Action 2 reviews integrated retrofitting technologies to identify emerging solutions with the lowest environmental impact. Technologies are assessed in terms of invasiveness level, downtime, need for resident’s relocation and costs. Three main research directions are highlighted, namely exoskeleton/double-skin interventions, replacement of envelope elements, and improvement of envelope elements. Novel and advanced scientific developments for seismic retrofit (e.g. novel composite materials and seismic isolation), energy upgrading (e.g. materials resulting in extremely thin thermal insulation layers or in improved thermal performance and adequate mechanical characteristics), and emerging solutions for integrated retrofitting are identified and their effectiveness is investigated.

Action 3 reviews methodologies for the assessment of the seismic and energy/environmental performance of buildings, and proposes a novel simplified method for the combined assessment of upgrading. Existing methodologies are evaluated considering their scope, essential indicators, readiness to use, and the capacity to consider cost and service disruption. The Sustainable Structural Design (SSD) methodology, addressing the combined assessment of improved seismic safety and energy/environmental performance, is identified as the most relevant approach. In this context, SSD is integrated within the proposed method for the combined structural and energy retrofit assessment in a life-cycle perspective. The proposed methodology combines costs associated with seismic, energy and environmental performance during the life cycle, allowing the identification of optimised solutions.

Action 4 informs the action plan about the areas where renovation may achieve a high impact. Different risk metrics are investigated, providing insights into regions and building typologies of highest priority for seismic intervention. Low-rise unreinforced masonry buildings along with low and mid-rise reinforced concrete buildings constructed with low/moderate level codes contribute most to losses within the regions that exhibit the highest risk. The exposure model is extended to map energy classes and facilitate regional assessment in terms of energy cost, whereas socioeconomic indicators are explored to enrich regional prioritisation. Impact assessments of seismic/energy/integrated renovation scenarios are investigated, and legislation, incentives, guidance and standards for seismic and energy upgrading are collected across 16 Member States to propose efficient implementation measures.

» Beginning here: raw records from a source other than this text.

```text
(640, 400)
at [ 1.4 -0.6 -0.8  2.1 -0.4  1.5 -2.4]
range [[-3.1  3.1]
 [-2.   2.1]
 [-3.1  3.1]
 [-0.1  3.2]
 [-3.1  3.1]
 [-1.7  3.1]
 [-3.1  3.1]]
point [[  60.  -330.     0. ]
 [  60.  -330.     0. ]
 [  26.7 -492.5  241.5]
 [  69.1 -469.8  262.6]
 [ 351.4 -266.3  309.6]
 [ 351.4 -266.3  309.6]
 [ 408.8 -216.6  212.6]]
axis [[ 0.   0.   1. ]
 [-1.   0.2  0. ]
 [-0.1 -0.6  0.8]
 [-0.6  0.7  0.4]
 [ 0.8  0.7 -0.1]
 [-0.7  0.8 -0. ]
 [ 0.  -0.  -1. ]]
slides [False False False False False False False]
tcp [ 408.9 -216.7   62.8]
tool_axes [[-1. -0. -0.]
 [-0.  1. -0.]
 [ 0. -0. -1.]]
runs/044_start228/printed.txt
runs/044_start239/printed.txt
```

Finally, Action 5 develops awareness, and supports dissemination and outreach of the results of the Pilot Project. A midterm workshop was held in November 2020 and a report summarising the main conclusions was released. The final workshop will take place in late 2021. A dedicated web platform is currently under development. It will include geo-referenced data at regional level (characteristics of the building stock, socioeconomic indicators, expected loss/impact of scenarios, implementing measures, etc.), search and visualisation tools, case studies and a searchable database of documents.

The Pilot Project team will continue to foster the community of policy makers, industry players, experts, associations, and organisations. A series of open access science for policy and technical reports are currently under preparation while a second workshop will take place in late 2021, both presenting project results with the aim of disseminating the developed solutions and discussing the contributions to a future action plan.